Whereas the team that had proved our souls had been hailed as heroes, Dr. Saied Razi's reception on his grim announcement nine years ago had been more akin to — well, less polite than we've become accustomed to. He probably foresaw that, which is why he quietly had his findings corroborated separately, in private, before going public. Humanity was faced with its biggest ethical quandary ever after we absorbed the shock of learning that our souls began "leaking" after about the age of four hundred. Was this vindication of those, long ago, that believed that man was not supposed to live so long? And the problem now is: what do we do about it? Nobody knows what happens to them, just that by the time a person gets to about eight hundred, and probably not later than fifteen hundred according to the extrapolations, his soul would be completely gone. No theologian thought it reasonable that people might be "gradually" going to heaven, and the only alternative seems to be that the soulless have lost their key to the afterlife. If we have, in fact, gone too far in messing with God's plan, then it seems we must quit ourselves of the longevity we'd spent millennia searching for.

Thanks to the reputation I'd gained over the last two centuries following the publication of my writings and poetry about the nature of life, the human race has come to me for the answer. If I give the word, we will once again become a race of children watching their parents die; a race that will probably never again see thinkers like de Fornier or Ikurasawa.

By the light of the full moon, I walk up the sand to the stone steps and up to the house at the edge of the cliff. The lights are all out so I proceed quietly to the bedroom and sit on the edge of the bureau, where I can indulge in the simple pleasure of watching Edward sleep.

I'd thought I was so lucky to have just missed the last generation of men who had to constantly worry about how much time they had to share with their mahal — and I am. But it's turned out to be yet another example of TANSTAAFL. I got into bed carefully so as not to wake him, and felt him turn to face me as I stroked his hair. I took his hand in mine, the warmth clicking somewhere deep in my animal brain and, as it filtered up to my consciousness, getting translated into the pure contentment I'd been blessed with for these past few centuries, that I'd never found with anyone else. I hadn't thought I could possibly appreciate these times with Edward any more than I'd come to, but these past few days, in the potential shadow of the ancient fear of the unknown returning to us all, I find that I can after all.

I listen to the rhythm of his quiet breathing, and smile as I always do when I notice that, in the seconds since coming to bed, mine has come into synchrony with it. But the smile is accompanied by a slight furrow of the brow as I wonder how many more breaths, how many more heartbeats, remain in our duet.

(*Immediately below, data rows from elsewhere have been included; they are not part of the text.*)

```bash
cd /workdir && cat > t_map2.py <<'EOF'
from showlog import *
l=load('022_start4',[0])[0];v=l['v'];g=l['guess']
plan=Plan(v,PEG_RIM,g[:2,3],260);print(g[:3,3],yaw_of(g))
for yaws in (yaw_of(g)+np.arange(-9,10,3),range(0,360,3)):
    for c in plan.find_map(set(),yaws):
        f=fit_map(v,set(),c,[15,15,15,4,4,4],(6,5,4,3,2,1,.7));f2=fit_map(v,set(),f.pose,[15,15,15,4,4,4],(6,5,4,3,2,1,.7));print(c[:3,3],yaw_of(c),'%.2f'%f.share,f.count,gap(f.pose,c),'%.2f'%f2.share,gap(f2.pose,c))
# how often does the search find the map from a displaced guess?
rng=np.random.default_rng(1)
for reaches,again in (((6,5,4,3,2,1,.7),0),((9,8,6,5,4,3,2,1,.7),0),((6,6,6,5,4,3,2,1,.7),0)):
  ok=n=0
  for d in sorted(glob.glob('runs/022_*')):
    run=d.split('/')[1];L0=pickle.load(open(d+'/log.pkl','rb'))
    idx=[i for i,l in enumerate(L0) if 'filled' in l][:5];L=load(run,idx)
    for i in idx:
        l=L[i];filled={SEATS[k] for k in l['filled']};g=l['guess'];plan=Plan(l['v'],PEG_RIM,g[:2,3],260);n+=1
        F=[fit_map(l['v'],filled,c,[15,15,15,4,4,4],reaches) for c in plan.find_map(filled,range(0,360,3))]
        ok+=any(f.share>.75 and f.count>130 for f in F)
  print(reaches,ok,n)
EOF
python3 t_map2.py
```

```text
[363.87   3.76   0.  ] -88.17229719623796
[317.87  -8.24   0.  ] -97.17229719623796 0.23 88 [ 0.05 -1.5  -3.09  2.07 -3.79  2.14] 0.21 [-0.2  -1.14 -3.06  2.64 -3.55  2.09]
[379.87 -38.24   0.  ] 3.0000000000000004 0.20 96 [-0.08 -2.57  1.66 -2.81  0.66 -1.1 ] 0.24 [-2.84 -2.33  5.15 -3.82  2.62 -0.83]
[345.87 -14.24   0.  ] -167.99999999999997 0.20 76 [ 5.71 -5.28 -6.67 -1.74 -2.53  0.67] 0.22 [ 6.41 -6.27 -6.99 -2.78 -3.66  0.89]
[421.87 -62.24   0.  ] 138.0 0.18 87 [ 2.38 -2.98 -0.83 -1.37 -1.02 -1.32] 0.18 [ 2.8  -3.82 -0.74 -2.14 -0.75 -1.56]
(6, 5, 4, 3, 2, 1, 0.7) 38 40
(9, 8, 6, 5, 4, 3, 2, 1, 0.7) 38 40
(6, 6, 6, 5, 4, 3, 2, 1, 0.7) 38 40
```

While the long term consequences of my decision will affect generations yet to come, there is also the question of the people living now. Edward and I are presumably just beginning the slide into spiritual oblivion, though we have a long way to go. Are we to end our lives while we're still assured of Heaven? Yet would that very act deny it to us? Thinking of the high Noumenal Compatibility Quotient we'd received long after he'd declared us soulmates (we'd taken the test more as a curiosity rather than from any doubts), I could visualize it slowly decaying as we continued on. Wouldn't allowing that to happen be the far greater transgression against our Creator?

It is the privilege of mankind to take pleasure in the love of another; are not decisions such as I've been asked to make, properly the bailiwick of the gods?

It's going to be another long night.